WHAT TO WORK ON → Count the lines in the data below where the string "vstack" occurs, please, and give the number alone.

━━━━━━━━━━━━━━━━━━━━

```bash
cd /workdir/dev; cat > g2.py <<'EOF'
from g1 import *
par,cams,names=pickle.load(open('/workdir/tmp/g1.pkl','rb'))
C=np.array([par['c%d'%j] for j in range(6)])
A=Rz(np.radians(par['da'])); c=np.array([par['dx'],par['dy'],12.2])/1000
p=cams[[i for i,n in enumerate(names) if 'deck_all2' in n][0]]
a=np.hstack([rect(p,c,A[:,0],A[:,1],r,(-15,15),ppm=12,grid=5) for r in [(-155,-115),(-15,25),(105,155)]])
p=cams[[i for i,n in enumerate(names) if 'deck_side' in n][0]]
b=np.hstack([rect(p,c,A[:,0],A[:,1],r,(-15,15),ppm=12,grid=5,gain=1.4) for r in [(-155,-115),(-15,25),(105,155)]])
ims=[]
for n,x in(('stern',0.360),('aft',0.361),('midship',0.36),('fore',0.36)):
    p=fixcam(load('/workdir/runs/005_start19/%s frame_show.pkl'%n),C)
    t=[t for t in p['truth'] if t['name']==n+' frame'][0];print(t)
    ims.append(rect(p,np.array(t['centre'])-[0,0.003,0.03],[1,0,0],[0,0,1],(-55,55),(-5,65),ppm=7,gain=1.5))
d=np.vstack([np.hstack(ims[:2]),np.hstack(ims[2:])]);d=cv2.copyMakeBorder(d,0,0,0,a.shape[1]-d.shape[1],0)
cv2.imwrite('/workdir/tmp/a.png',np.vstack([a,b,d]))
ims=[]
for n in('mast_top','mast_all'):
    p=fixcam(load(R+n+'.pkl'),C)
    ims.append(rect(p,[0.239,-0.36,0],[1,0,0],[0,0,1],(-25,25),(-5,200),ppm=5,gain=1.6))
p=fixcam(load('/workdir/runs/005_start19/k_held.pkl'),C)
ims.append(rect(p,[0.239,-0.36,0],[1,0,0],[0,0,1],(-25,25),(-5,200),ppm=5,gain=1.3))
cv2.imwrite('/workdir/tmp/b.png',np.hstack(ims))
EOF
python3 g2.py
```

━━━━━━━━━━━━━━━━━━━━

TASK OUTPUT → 2